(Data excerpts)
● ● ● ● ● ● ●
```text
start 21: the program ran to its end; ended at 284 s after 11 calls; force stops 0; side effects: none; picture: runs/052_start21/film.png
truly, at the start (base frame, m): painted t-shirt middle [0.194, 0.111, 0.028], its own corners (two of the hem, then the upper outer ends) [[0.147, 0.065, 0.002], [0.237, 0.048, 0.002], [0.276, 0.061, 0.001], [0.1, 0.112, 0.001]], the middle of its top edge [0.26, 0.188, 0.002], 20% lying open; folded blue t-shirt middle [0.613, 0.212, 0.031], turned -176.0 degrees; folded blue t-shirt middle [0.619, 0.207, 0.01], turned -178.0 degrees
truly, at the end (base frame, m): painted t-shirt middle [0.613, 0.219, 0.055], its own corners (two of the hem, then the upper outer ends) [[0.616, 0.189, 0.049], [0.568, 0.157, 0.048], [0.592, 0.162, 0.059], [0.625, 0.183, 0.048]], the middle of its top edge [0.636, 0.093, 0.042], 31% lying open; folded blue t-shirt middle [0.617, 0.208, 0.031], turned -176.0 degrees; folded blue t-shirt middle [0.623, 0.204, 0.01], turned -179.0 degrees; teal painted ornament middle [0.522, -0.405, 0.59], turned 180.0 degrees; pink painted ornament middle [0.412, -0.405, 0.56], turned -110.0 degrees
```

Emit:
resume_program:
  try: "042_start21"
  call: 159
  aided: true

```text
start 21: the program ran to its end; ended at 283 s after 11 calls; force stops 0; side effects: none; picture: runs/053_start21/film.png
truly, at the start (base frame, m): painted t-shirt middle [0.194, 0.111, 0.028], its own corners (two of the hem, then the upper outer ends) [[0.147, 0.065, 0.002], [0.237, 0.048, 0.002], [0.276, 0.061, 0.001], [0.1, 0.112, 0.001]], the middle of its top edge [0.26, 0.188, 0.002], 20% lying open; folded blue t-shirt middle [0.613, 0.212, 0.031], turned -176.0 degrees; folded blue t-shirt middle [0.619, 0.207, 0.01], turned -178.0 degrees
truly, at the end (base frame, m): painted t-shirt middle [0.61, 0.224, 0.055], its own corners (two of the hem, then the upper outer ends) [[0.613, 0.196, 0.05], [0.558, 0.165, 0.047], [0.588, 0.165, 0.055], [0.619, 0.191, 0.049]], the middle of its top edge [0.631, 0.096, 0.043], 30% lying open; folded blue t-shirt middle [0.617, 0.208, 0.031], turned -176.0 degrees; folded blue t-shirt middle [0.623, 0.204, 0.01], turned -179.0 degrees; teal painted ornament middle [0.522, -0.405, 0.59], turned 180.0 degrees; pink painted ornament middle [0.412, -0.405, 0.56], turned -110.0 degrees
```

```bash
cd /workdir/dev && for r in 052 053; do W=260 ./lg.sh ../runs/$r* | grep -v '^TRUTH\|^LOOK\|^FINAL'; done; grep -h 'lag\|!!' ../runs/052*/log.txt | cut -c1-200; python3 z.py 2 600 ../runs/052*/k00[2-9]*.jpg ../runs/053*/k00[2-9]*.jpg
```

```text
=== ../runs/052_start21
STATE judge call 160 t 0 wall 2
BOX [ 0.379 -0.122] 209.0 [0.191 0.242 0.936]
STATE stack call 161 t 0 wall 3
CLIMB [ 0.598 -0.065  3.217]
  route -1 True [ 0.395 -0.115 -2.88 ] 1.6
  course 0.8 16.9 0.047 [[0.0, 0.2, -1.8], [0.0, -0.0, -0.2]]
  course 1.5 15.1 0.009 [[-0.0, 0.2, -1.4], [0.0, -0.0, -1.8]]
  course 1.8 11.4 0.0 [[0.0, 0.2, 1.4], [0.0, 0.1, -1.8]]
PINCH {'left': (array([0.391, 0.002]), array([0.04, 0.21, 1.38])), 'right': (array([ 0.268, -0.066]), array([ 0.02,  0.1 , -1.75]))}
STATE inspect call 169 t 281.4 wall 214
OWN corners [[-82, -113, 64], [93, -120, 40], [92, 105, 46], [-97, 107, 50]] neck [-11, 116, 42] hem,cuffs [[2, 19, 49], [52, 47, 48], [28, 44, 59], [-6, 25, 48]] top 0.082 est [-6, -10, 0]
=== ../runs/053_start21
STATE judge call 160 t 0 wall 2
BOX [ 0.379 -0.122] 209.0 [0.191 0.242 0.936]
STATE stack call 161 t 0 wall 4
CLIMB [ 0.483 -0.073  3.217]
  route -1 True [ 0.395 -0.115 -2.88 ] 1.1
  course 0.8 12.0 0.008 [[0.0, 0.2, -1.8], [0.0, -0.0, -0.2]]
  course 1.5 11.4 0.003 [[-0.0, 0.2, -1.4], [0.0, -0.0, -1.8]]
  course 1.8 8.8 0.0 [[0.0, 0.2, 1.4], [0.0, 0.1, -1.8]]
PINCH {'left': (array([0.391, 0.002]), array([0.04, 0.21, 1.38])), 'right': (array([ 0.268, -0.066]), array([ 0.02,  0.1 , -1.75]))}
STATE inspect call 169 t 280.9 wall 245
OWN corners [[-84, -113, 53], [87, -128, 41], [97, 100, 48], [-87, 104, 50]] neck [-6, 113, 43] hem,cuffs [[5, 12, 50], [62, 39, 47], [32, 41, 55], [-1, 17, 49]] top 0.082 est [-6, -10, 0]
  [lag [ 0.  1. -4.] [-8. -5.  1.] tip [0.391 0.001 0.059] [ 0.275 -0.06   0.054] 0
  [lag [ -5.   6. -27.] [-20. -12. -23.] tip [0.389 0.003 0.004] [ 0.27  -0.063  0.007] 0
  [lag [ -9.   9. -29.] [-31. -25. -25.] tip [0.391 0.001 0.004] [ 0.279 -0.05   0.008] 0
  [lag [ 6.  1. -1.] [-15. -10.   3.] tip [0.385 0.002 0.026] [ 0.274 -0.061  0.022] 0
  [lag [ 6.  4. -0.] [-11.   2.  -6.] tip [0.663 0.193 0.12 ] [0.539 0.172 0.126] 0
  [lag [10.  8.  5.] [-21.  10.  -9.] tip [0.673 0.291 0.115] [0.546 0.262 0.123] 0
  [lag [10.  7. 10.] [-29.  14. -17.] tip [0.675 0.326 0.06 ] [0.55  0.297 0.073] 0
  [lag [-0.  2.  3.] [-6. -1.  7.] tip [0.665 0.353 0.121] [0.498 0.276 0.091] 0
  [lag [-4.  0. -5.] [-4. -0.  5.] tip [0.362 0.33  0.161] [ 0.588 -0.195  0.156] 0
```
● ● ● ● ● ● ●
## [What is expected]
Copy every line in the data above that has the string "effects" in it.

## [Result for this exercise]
start 21: the program ran to its end; ended at 284 s after 11 calls; force stops 0; side effects: none; picture: runs/052_start21/film.png
start 21: the program ran to its end; ended at 283 s after 11 calls; force stops 0; side effects: none; picture: runs/053_start21/film.png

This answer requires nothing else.